Stop me if you’ve heard this one. A coach/teacher/Reno
lounge singer walks into a gym/classroom/convent filled with unmotivated athletes/students/nuns
and, through his/her compassion and the irrefutable power of sport/learning/song,
transforms the washouts into winners. From Goodbye, Mr. Chips to Hoosiers
to Sister Act to Mr. Holland’s Opus, the inspirational-mentor
genre is as undying a cinematic perennial as the disaster movie. I for one am
merely biding my time until the inevitable hybridization — the tale of a dedicated
high school teacher and his class of calculus prodigies who, during the onset
of a second ice age, walk from Philadelphia to Manhattan in order to attend
a math competition.

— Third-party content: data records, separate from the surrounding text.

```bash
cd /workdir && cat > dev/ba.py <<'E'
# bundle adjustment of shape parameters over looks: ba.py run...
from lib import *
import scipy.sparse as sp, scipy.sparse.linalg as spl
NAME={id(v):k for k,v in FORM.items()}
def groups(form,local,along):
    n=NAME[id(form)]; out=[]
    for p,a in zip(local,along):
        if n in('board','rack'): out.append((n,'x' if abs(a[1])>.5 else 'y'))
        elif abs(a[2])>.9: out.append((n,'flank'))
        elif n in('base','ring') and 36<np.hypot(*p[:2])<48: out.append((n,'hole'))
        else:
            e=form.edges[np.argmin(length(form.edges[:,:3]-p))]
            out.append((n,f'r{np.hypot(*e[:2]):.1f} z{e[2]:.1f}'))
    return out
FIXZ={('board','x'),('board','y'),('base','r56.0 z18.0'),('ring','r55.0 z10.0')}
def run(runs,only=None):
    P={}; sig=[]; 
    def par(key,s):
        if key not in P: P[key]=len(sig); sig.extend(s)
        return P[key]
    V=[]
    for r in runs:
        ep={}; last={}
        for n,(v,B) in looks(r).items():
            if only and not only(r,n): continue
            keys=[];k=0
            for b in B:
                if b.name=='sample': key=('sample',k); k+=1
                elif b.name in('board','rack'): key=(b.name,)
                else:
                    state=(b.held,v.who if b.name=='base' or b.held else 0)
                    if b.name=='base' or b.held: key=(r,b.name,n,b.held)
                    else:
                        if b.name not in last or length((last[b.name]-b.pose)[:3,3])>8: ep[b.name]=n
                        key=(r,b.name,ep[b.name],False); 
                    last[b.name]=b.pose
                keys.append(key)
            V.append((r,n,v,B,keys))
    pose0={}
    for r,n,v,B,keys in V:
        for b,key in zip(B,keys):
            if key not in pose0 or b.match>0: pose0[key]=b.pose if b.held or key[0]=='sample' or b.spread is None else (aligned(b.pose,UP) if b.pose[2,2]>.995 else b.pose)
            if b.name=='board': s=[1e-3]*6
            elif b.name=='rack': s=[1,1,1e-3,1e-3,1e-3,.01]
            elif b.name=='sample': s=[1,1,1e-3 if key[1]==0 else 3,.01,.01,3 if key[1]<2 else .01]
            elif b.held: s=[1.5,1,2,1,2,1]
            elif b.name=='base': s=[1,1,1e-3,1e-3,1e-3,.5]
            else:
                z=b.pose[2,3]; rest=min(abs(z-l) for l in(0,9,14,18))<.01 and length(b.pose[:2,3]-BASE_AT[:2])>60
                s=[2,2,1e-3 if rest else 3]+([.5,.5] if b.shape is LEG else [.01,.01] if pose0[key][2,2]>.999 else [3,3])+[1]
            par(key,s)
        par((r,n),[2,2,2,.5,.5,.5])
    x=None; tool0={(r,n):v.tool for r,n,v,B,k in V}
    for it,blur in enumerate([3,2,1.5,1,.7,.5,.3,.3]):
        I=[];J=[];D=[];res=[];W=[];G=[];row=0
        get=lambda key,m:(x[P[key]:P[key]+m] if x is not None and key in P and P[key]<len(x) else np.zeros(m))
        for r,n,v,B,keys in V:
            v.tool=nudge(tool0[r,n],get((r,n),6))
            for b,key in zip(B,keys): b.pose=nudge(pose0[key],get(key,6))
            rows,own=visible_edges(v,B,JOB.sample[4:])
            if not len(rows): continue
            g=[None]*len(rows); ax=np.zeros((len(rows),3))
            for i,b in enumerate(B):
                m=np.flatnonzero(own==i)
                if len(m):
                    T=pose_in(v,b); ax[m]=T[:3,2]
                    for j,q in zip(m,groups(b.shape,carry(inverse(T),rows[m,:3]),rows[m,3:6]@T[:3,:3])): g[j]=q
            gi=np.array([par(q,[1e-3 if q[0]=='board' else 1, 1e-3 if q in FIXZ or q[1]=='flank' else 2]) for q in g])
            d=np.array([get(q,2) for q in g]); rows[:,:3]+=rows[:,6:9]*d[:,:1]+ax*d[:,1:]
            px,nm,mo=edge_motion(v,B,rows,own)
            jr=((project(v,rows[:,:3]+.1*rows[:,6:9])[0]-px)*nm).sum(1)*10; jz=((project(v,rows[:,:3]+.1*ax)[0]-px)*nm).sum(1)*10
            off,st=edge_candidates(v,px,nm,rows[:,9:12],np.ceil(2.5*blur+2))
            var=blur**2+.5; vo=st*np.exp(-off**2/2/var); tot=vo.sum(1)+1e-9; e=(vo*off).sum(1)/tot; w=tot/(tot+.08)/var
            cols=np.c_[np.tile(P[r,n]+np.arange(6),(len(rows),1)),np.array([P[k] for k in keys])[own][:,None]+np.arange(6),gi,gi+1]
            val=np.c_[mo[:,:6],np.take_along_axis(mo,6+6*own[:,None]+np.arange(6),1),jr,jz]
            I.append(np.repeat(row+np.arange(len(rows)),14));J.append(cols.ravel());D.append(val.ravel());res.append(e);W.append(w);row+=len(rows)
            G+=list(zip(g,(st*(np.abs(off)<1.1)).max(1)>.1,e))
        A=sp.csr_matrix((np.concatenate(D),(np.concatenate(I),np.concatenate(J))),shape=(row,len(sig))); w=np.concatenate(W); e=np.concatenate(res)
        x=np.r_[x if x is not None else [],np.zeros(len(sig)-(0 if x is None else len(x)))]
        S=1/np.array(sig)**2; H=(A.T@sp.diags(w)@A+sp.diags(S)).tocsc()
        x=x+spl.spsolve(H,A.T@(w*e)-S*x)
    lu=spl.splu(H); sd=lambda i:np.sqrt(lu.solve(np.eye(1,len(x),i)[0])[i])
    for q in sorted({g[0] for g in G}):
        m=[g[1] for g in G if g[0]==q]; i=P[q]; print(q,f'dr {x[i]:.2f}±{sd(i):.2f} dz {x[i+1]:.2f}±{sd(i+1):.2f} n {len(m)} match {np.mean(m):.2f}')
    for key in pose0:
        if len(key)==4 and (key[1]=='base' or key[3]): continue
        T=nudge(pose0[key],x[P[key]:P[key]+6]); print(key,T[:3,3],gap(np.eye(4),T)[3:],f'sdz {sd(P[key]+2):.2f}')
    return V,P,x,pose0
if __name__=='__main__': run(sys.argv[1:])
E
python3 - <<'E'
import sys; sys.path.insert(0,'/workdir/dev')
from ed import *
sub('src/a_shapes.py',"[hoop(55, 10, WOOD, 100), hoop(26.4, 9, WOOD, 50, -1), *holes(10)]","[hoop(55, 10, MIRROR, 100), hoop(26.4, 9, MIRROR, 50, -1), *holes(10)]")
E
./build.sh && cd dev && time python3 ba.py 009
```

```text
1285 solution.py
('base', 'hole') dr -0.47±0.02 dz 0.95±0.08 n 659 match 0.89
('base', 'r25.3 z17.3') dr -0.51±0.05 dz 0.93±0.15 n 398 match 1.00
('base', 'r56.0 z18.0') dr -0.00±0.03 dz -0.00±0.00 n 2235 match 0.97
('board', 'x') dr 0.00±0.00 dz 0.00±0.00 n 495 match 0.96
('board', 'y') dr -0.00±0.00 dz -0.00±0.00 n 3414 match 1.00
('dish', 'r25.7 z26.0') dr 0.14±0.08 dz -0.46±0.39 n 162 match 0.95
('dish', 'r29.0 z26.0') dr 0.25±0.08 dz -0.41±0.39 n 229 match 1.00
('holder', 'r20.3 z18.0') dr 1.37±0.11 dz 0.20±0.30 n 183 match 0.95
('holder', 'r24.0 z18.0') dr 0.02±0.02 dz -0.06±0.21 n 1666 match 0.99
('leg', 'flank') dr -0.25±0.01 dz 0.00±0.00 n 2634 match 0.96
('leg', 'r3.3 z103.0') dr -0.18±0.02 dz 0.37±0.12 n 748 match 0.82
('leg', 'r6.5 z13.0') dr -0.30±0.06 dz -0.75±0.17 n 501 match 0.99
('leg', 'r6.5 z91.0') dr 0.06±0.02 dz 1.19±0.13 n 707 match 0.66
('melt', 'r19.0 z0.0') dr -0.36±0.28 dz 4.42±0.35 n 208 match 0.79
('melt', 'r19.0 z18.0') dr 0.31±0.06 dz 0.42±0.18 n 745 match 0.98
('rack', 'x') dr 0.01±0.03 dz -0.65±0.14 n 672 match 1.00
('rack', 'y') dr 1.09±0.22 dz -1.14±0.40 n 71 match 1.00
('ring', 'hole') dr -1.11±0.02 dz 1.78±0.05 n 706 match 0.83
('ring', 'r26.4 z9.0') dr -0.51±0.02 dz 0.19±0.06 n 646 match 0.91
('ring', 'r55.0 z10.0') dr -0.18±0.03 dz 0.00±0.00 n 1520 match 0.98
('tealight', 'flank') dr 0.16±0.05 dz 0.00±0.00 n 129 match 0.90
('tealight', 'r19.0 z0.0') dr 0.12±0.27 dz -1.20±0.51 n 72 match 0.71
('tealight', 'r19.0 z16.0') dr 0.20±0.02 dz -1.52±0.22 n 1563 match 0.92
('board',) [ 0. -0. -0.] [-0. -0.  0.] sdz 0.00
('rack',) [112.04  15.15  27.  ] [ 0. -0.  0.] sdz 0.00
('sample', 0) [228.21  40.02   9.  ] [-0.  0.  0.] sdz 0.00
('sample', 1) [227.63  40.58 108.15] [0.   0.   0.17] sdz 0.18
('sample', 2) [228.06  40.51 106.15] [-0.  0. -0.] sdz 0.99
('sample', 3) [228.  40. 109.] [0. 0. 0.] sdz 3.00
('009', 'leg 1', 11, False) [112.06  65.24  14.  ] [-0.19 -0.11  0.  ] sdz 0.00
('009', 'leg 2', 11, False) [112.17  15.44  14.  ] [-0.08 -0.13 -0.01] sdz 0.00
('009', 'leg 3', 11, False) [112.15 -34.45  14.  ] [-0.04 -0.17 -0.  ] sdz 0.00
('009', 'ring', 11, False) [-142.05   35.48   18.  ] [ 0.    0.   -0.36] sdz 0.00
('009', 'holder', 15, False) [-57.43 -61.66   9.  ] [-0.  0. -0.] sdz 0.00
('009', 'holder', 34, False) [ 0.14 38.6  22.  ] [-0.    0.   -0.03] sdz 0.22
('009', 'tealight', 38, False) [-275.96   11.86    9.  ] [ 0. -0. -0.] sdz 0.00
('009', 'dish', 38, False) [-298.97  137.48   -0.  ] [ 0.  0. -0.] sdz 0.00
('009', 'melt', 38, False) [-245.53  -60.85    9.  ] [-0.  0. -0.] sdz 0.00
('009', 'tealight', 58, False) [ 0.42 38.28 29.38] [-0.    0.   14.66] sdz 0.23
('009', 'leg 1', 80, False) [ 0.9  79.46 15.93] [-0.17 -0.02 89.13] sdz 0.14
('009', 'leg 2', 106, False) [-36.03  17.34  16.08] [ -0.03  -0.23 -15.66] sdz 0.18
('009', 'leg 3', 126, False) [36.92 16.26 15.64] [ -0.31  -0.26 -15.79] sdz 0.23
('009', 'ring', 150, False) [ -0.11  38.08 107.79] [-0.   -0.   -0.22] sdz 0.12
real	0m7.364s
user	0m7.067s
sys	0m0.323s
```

In the meantime, this weekend brings us not one, but two,
new releases pitched at those who may feel the need for a little wind beneath
their wings: Coach Carter, in which Samuel L. Jackson’s title character
bars his star athletes from playing basketball until they improve their GPAs,
and The Chorus, a French import that suggests what Richard Linklater’s
School of Rock might have been like if Jack Black showed up playing Handel
instead of AC/DC.

After breaking box-office records in France last year (besting
all other local productions, and nearly all Hollywood movies too), The Chorus
has made the rounds of the international film festivals (where it picked up
a number of audience awards), and is now getting a healthy promotional push
from its American distributor, Miramax, which clearly sees in it the potential
for a crossover hit. That’s smart thinking, for The Chorus is the kind
of foreign film, like Cinema Paradiso and Il Postino and Amélie
before it, that doesn’t seem foreign at all to most audiences, because it speaks
in a language that obliterates the need for subtitling — that of the sentimental
cliché.

Set primarily in 1949, The Chorus follows kindly music
teacher Clément Matthieu (Gérard Jugnot), as he arrives at a boys’
reformatory and, before the semester is out, manages to turn his class of unruly
wastrels into a well-behaved chorus of heavenly voices. En route, he finds plenty
of time for contretemps with a fussbudget headmaster (François Berléand)
and flirtation with the beautiful mother of one of his students, before arriving
at the inevitable discovery that his heretofore most undisciplined pupil also
possesses the most angelic voice in the class. Beyond this, there are lots of
cute kids and even a Spielbergian framing device in which two former members
of Matthieu’s chorus (one of them now a professional musician) reminisce nostalgically
about their childhood days.

So what’s not to like? Don’t get me wrong: As the son of a primary-school
educator with some four decades of service under her belt, I am hardly averse
to the idea that one teacher really can make a difference. But I would also
argue that the process by which such things happen is rarely (if ever) as simple
(or simple-minded) as most movies about teachers suggest. And The Chorus
is among the more simple-minded of the bunch. Even in the midst of an entertainment
as infectious as School of Rock, though, it’s hard to escape from the
underlying notion that all kids are special and talented and just waiting for
the right person to unlock their potential — a corrosive lie beautifully refuted
by The Incredibles with its conviction that some of us are meant to excel
while the rest of us should learn to embrace our mediocrity.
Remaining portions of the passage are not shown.